Neste excerto de A Cidade e as Serras, de Eça de Queirós, verifica-se que o narrador preferiu usar o nome da fragata — «Pérola» — em que D. Miguel regressa a Portugal (talvez porque tal nome represente algo precioso, apropriada ao estatuto do príncipe) em vez de dizer simplesmente «fragata». Trata-se, então, de uma sinédoque, pois há uma relação de inclusão entre os dois termos — «Pérola» e «fragata» —, formando o nome — «Pérola» — parte da fragata, da realidade/do objecto que representa.
Por sua vez, nesse excerto existe, também, a metonímia na utilização de «o Messias» para substituir «D. Miguel», porque o narrador verbaliza dessa forma a devoção que D. Jacinto Galeão nutre pelo príncipe D. Miguel, que o salvou da situação constrangedora em que se encontrava após aquele ter escorregado e desabado no lajedo, situação a partir da qual «aquele gordíssimo e riquíssimo» D. Jacinto passou a considerar o príncipe como o “seu salvador”, referindo-se-lhe como «anjinho» — «a gemer de saudades do anjinho, a tramar o regresso do anjinho» —, tornando-se no «seu Deus».
Ao escolher a palavra «Messias» para designar o príncipe idolatrado pela personagem, o narrador tinha consciência da «função importante dol recurso estilístico ou estético [que estava a usar], porque se presta a destacar aquilo que num determinado contexto é essencial no conceito designado», ou seja, «sobrepondo à designação da realidade descrita uma informação sobre a forma especial em que o falante [a personagem] concebe tal realidade»1 — o estatuto do príncipe D. Miguel tinha ascendido para o campo do sagrado, pois tinha adquirido o grau de «Deus», de «Messias», de anjo.
Assim, com o termo «Messias», o narrador substitui «um termo próprio por uma palavra diferente, sem que a interpretação do texto resulte distinta», usando a metonímia, «a figura de linguagem por meio da qual se coloca uma palavra em lugar de outra cujo significado dá a entender. Ou a figura de estilo que consiste na substituição de um nome por outro em virtude de uma relação semântica extrínseca existente entre ambos». Sobre a metonímia, Cícero (De Oratore, III, XLII) define-a do seguinte modo: «com a intenção de adornar se põe uma palavra “própria” em lugar de outra palavra “própria”» (idem).

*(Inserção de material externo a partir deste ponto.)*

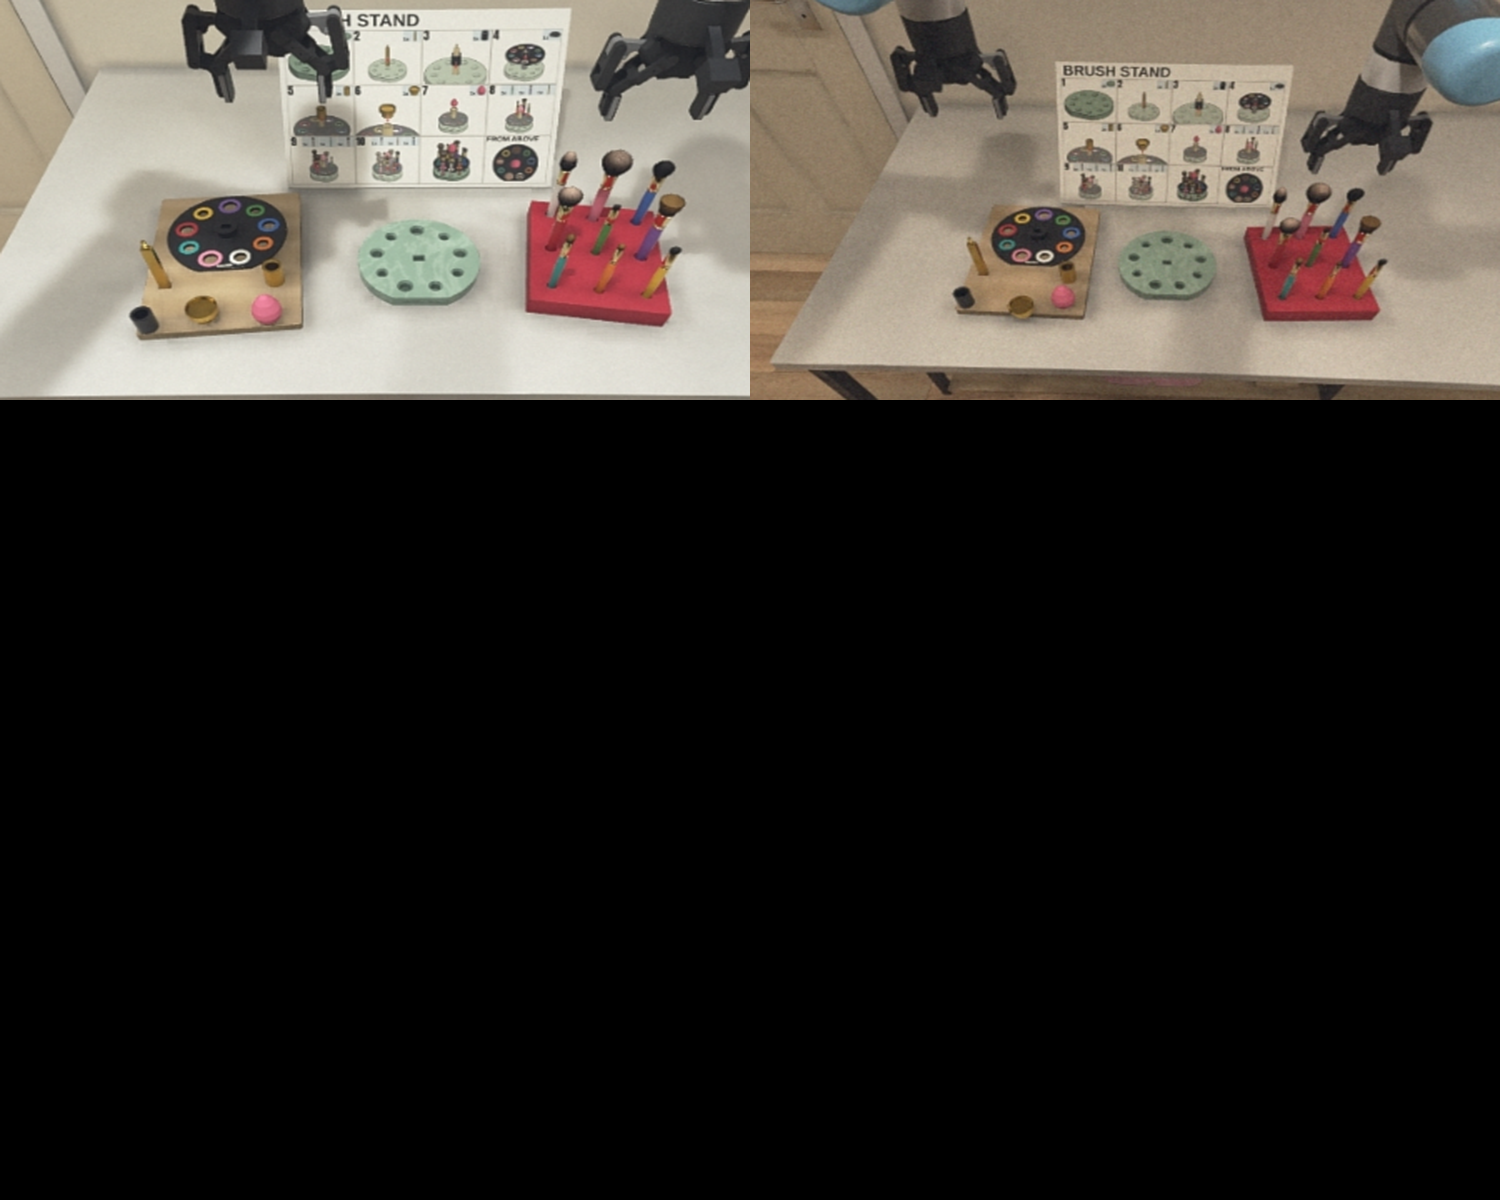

Em relação à dúvida apresentada pela consulente «se será sinédoque ou metonímia», importa dizer que tal questão é natural, porque «a sinédoque foi desde quase sempre considerada como espécie de metonímia [e que], hoje em dia, preferimos fazer a distinção entre as figuras respeitantes à metonímia e as respeitantes à sinédoque. […] A diferença está em que, sendo as duas figuras semânticas, que consistem na transferência de significado de uma palavra para a outra, por uma relação de contiguidade, a metonímia o faz por uma contiguidade de tipo espacial, temporal ou causal, e a sinédoque apresenta uma relação de inclusão, isto é, um dos membros é de maior ou menor extensão (ou forma parte do conjunto implícito) do que o outro apresenta» (João David Pinto, «E Expressividade na Fala e na Escrita», in Falar melhor, Escrever melhor, Lisboa, Selecções do Reader´s Digest, 1991, pp. 503-504).